How this all turned out is somewhat of shaggy dog story
since the seat wasn't really broken. However, in my defense this fact could not
have been discovered had Harold and I not bought a junk yard seat for $50 and taken it
apart to examine the electric motor actuators that we thought were responsible
for the seat not moving up and down or backwards or forwards. Actually, Harold
did this deconstruction work before I arrived. But I found and bought the seat
online and Harold picked it up
And yes, having a car seat that is stuck in the perfect
position for someone six feet tall is not a problem if you are in fact, six
feet tall. Unfortunately, Olivia (the car's only driver) is not anywhere near six feet tall and so she
would have needed to sit on an apple crate to drive the car.

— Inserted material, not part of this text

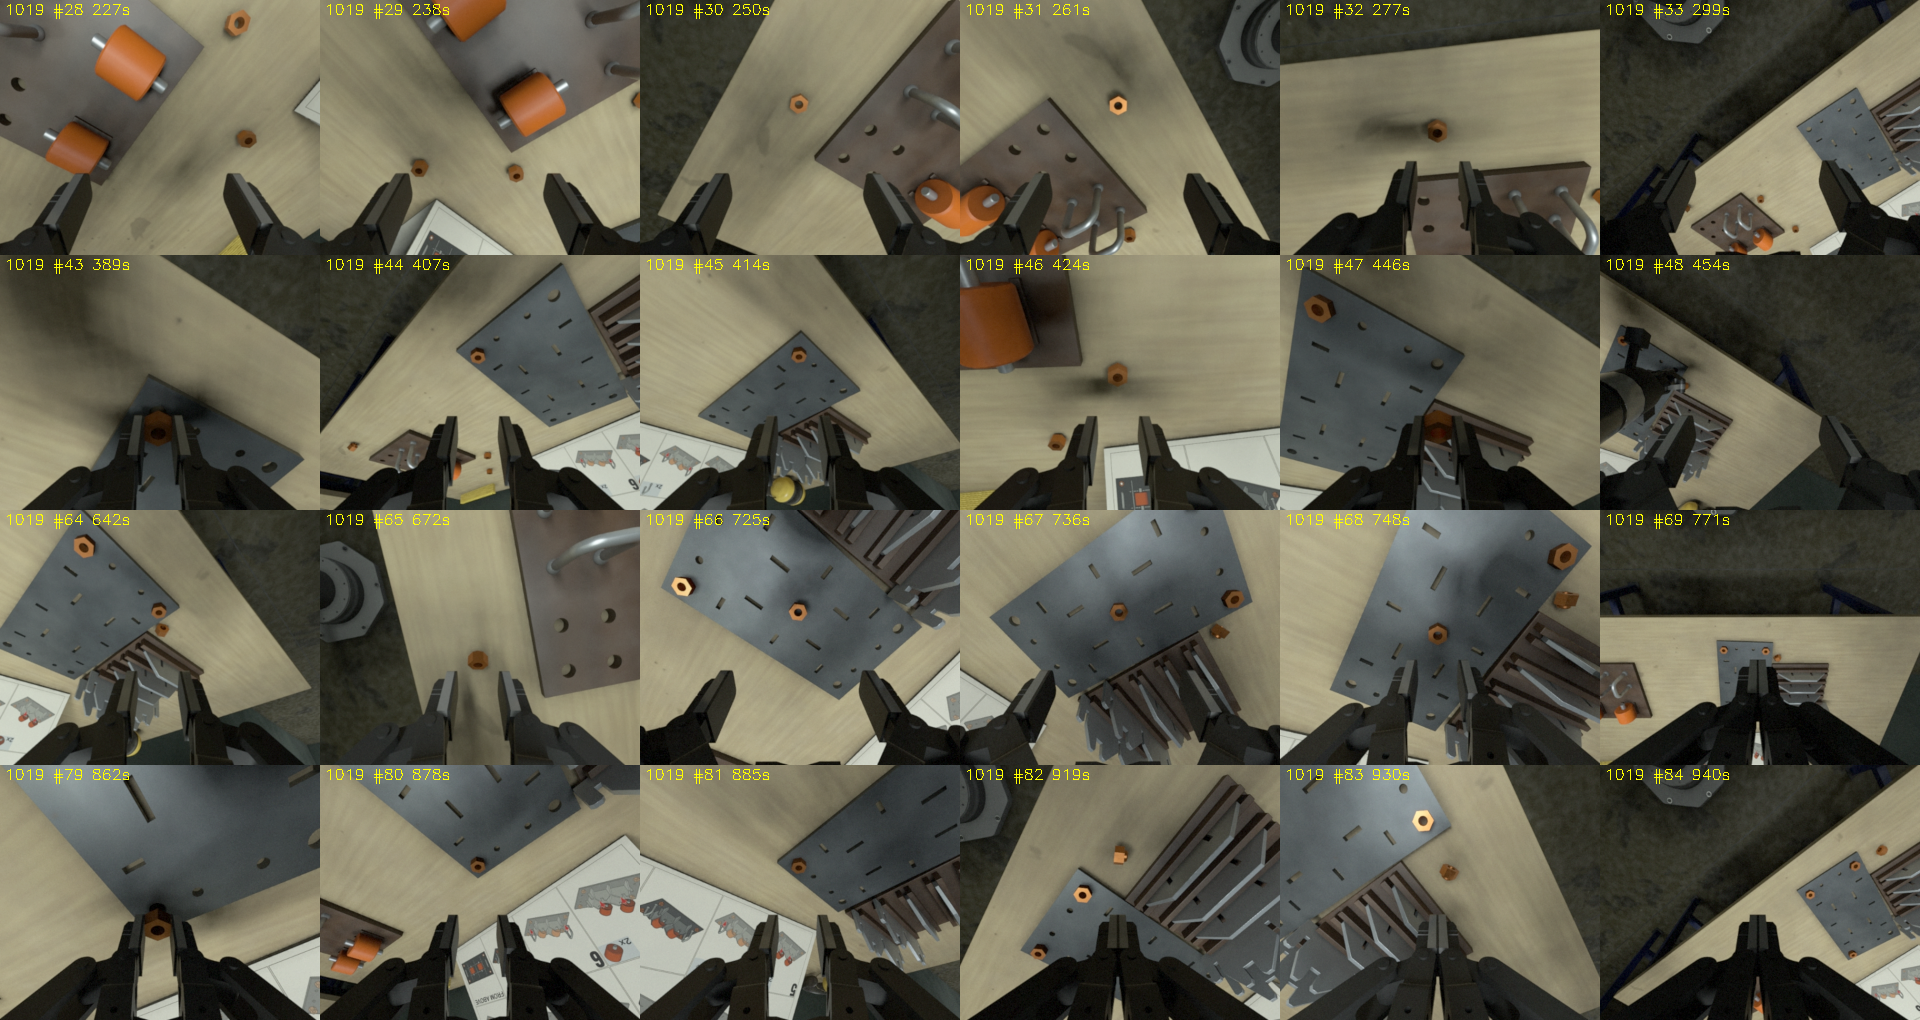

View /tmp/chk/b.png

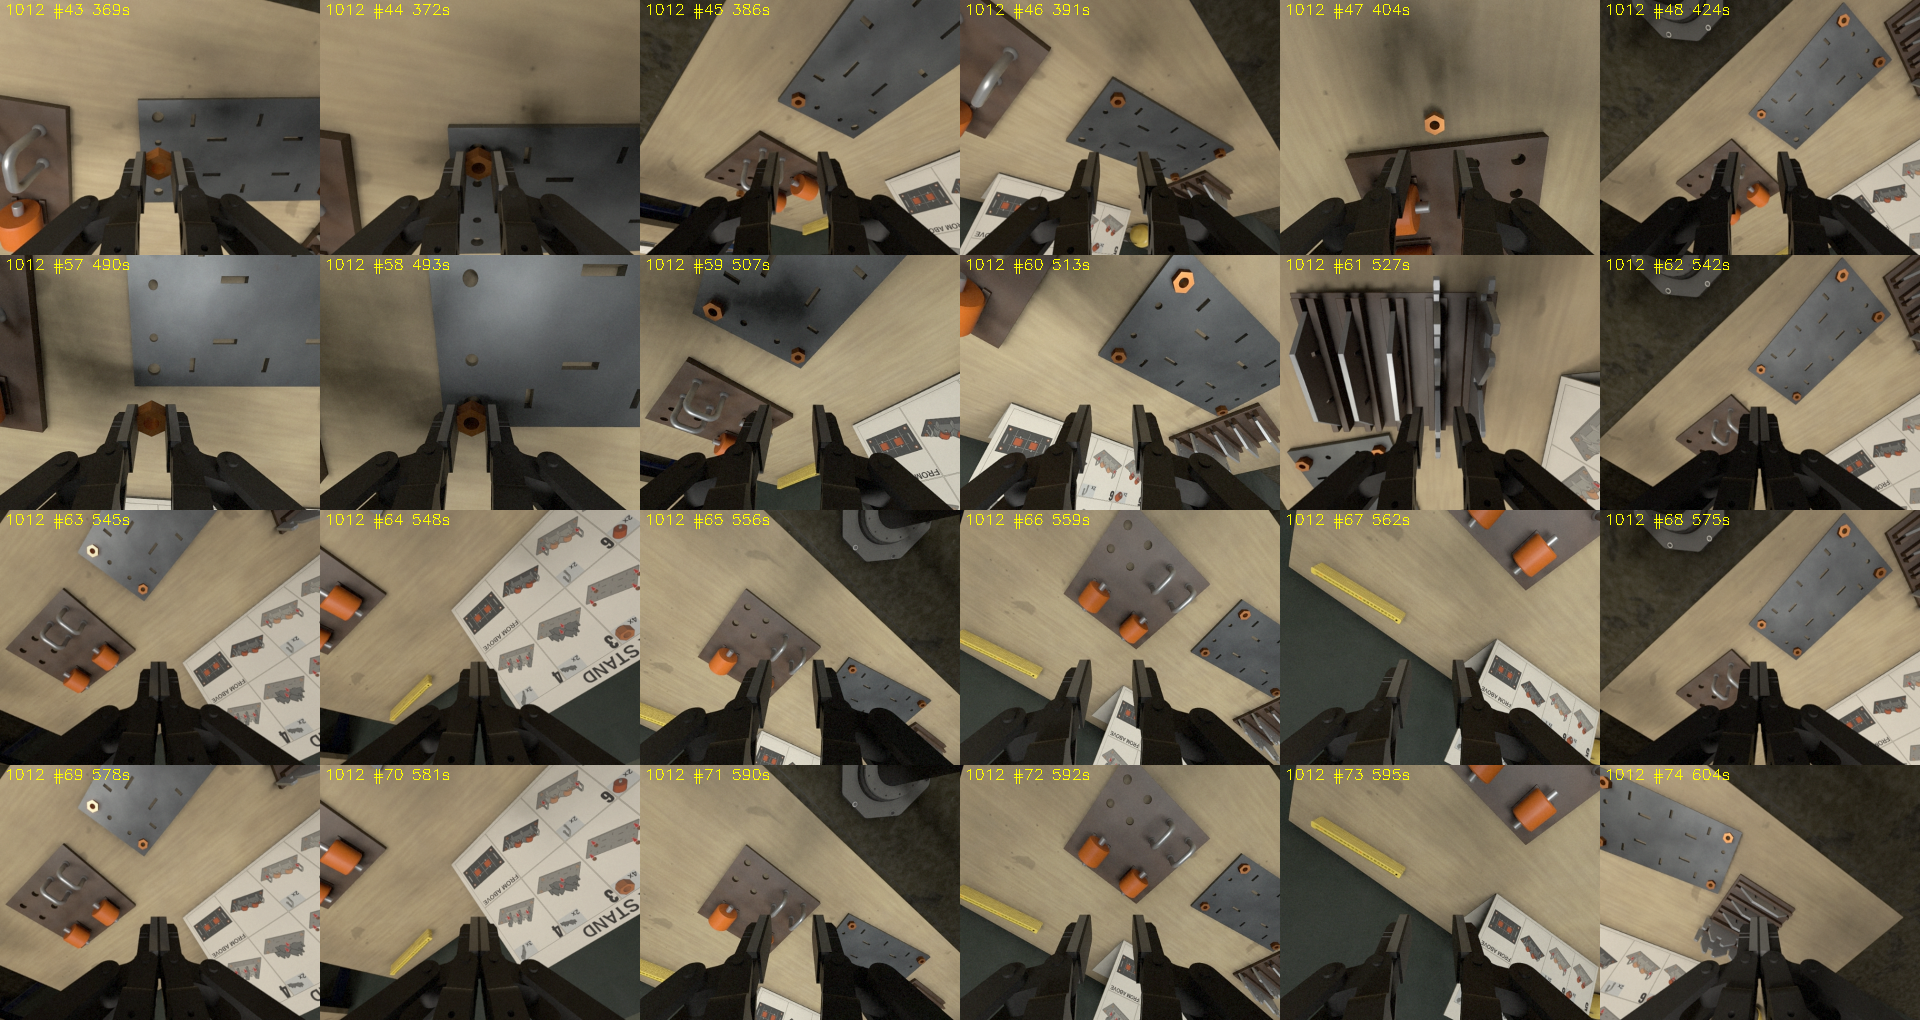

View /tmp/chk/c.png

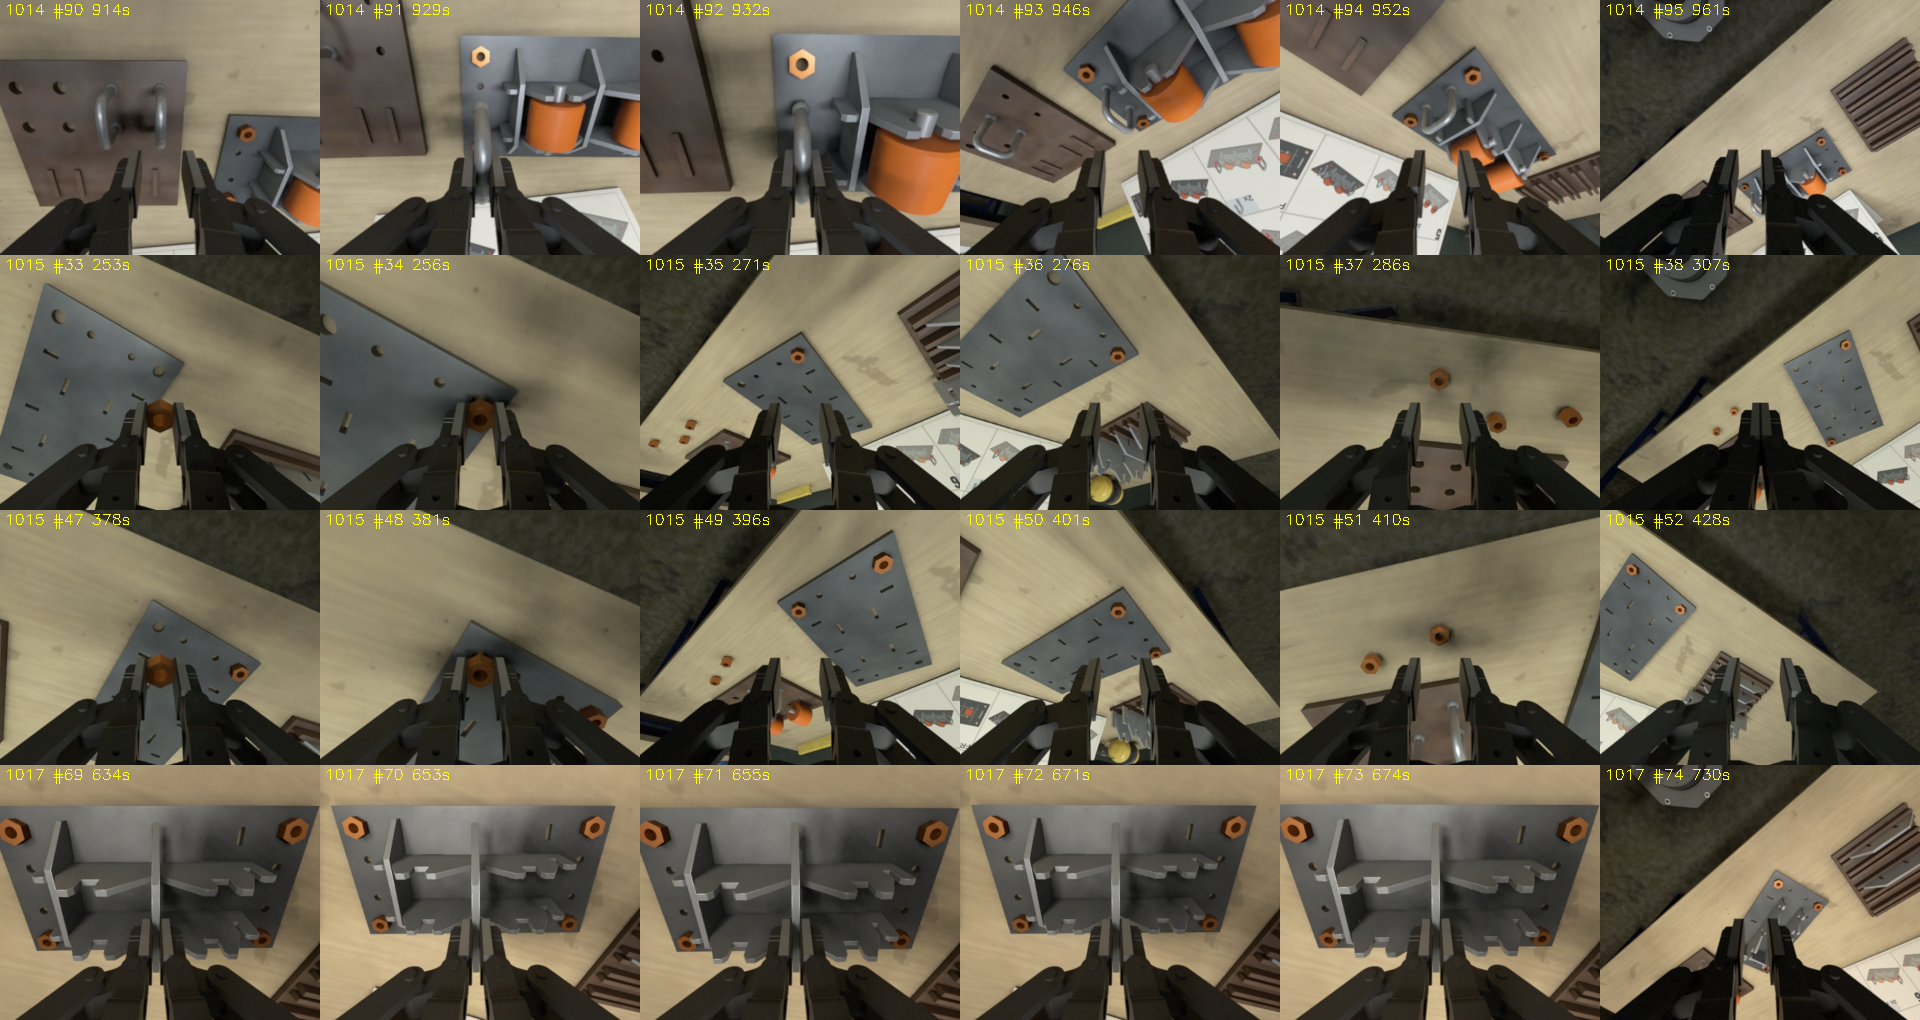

In any case, the eventual punch line for this shaggy dog
story is contained in the following exchange Harold and I had as he looked
under seat with a flashlight on a rainy Friday morning as we began what we
assumed would be an all-day the project involving the
following steps:
1 - remove the seat
2- remove the broken actuator assembly
3- put in new actuator assembly
4- reattach the seat
5- pray it works when we're done
My job was to sit in the comfortable, grandmotherly car seat and press the
appropriate electric switch when asked. Harold's job was to sit on a damp
concrete floor and do the actual work. Great division of labor I thought.
"What is this little rod here," Harold said after about 10 minute of expert examination of the situation? He was holding up a black rod about the size and length of a number 2 pencil.
"Don't know," I said, "Looks like an old
pencil to me..."
"It's not a pencil," Harold said, examining his mysterious under seat find, "but it looks a lot like the little rod I
found on the floor after I took our junk yard seat apart..In fact, I kept it and it's somewhere on my workshop table in the basement."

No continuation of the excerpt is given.